Shipped since v0.1.0:

  • Subagent collectionStop and SubagentStop hooks, so the four domain agents' real work reaches the ledger (previously only the main session was collected and the learning loop could not engage on real work at all).
  • Variance-aware verdicts — standard-error analysis of per-task savings with a bounded top-up pass when a verdict is within noise of the threshold (--top-up).
  • Selection nudge — a SessionStart hook surfaces pending candidates; /warden-select runs the measurement on demand.
  • Question-driven distillation — an agent's recent cross-agent questions are fed to the distiller as a memory-gap signal.
  • Per-project tracking — real-work sessions record their project; status breaks down token volume per project.
  • Rule provenance — active rules show the run they were distilled from.
  • Cross-project learning curves/warden-status charts average completed real-work session cost per ruleset version, per agent and per project (domain agents only; main never has compiled rules). This is the test of the system's core thesis: golden-suite gains must show up in real work.
  • Model-migration benchmarking/warden-modelbench runs an agent's golden suite under a candidate model vs. its current one (rules held constant) and reports which uses fewer tokens for that workload. The frozen suite is the fixed workload you need when a new model ships. The verdict uses processing tokens (input + output + cache_creation); cache-read is reported separately because it skews raw cross-model totals, and token counts are never converted to dollars (models are priced differently per token).
  • Prompt / agent-definition A/B testing/warden-promptbench runs an agent's golden suite under a variant agent definition vs. the shipped one (rules and model held constant), so a proposed prompt edit can be kept or rejected on measured token savings rather than vibes. The comparison engine (compare.ts) is shared with model benchmarking: the discipline generalizes from "rule selection" to "any context change."
  • Automated prompt evolution/warden-evolve proposes a token-cheaper rewrite of an agent's prompt (a model call, like the rule distiller proposes rules), measures it through the shared engine, and recommends a winner to a proposals file. Deliberately not auto-applied: agents/<name>.md is committed source, and three golden tasks can't fully capture an agent's behavior, so a human reviews and applies. Protected frontmatter (name/tools/model/memory) is enforced unchanged before measurement.

Near-term:

  • Golden suite growth — heavy tasks (testing-02 ≈ 150k tokens/run) deserve splitting into new tasks (existing baselines stay frozen; replacing a task would invalidate its denominator, so growth means adding task files, never editing them).
  • Fully scheduled selection — auto-running the selector on a cron/routine once variance handling has earned trust; today it deliberately stays a user decision.
  • Transcript provenance — link a rule's born-of run to its archived transcript digest for post-hoc review.

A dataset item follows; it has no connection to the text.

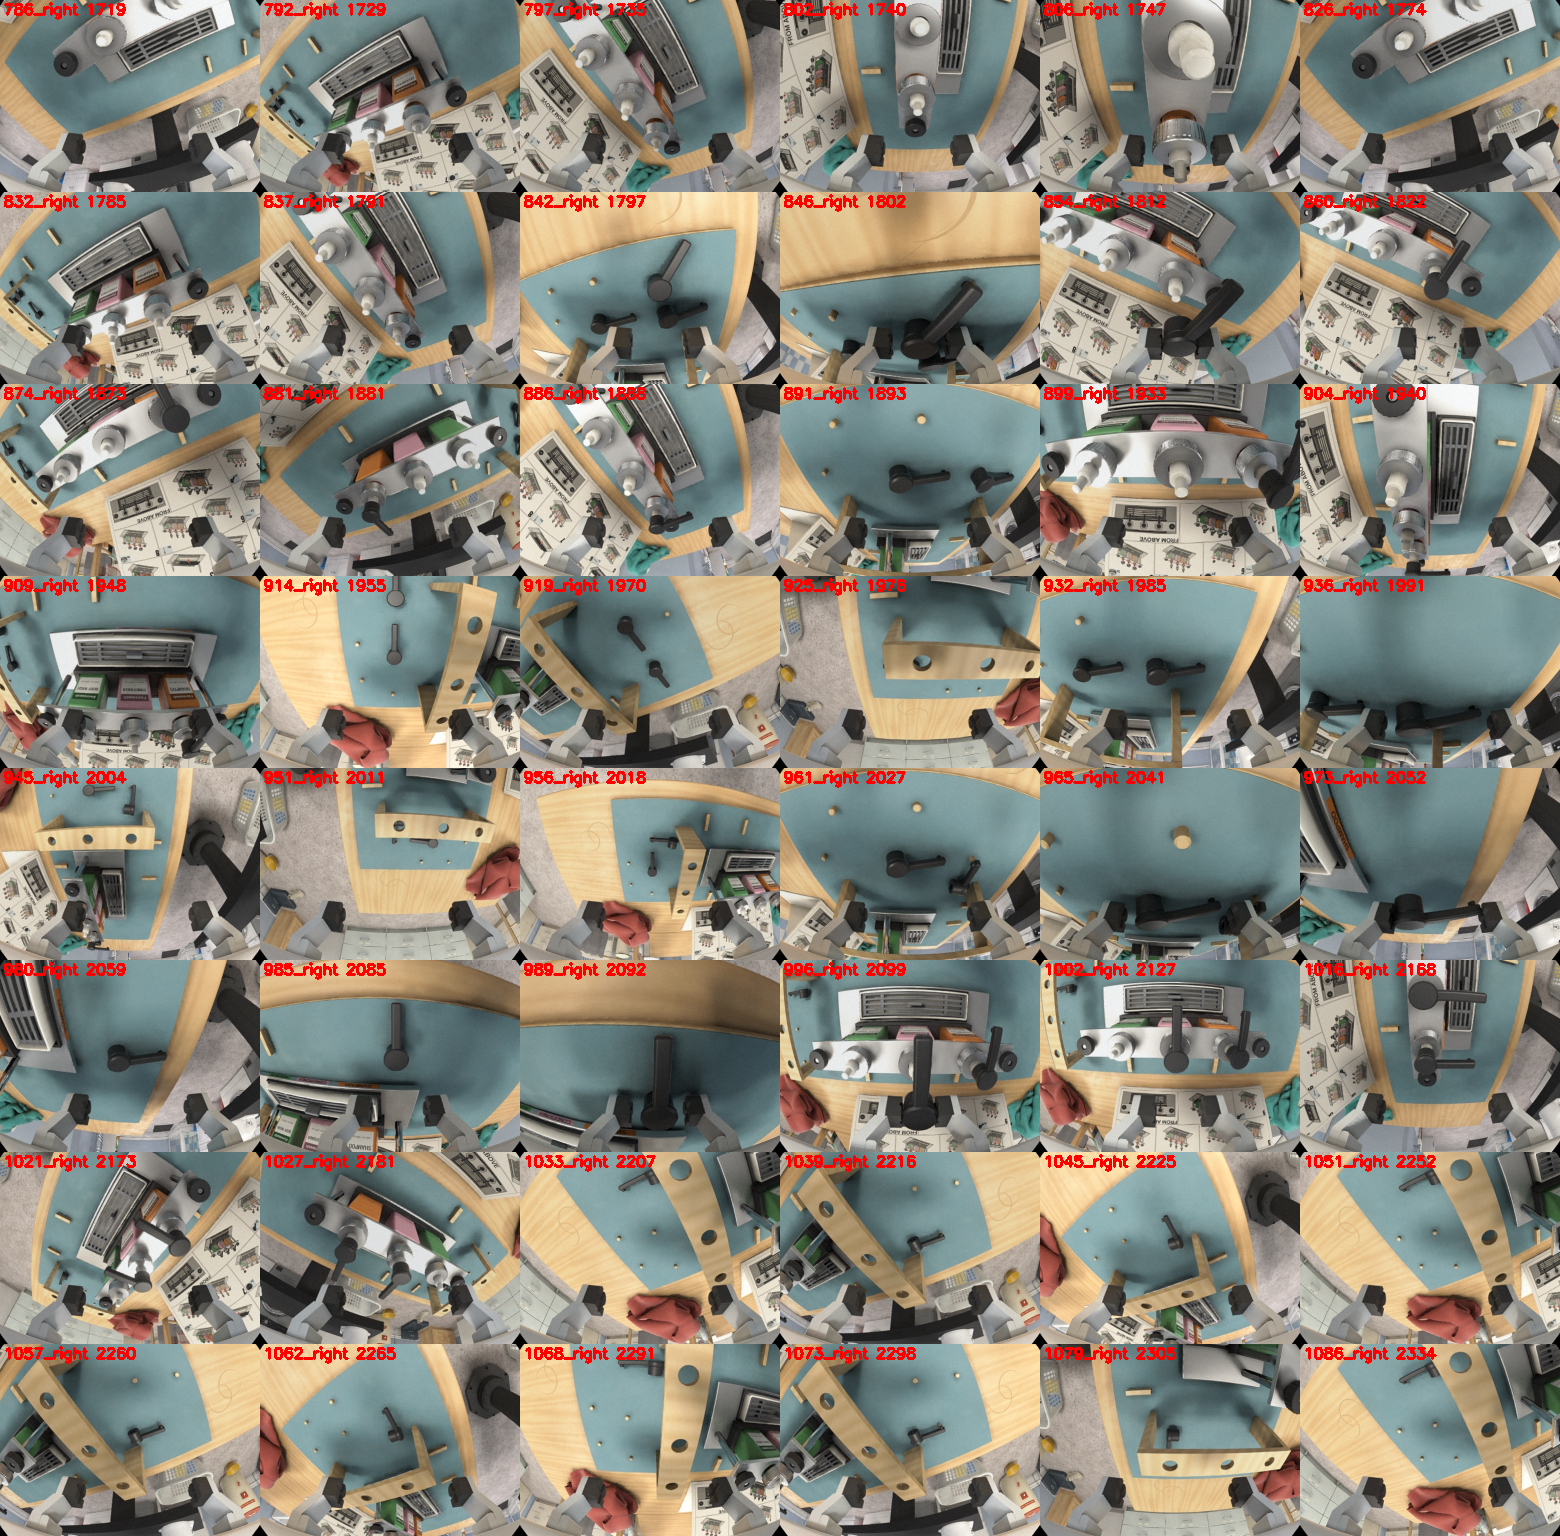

Bigger directions — the reusable asset here is the frozen-benchmark + measured-verdict discipline, which generalizes well beyond efficiency rules:

  • Model-migration benchmarking — the frozen golden suite is exactly the fixed workload you need when a new model ships: warden-bench could answer "is the new model cheaper on my workload" with the rigor rules already get.
  • Prompt / agent-definition A/B testing — the benchmark measures any context change, not just rules; treat an agent's system prompt as a candidate and let the selector keep edits that earn their place.
  • Team-shared rule ledgers — commit measured rules to a repo (via project-scoped memory) with token-warden as the CI gate, so a PR adding a rule must carry its measured delta. Memory review becomes code review.
  • Real-time cost anomaly alerting — the p75 machinery already detects expensive sessions; a Stop-hook message could tell the session itself where its tokens went.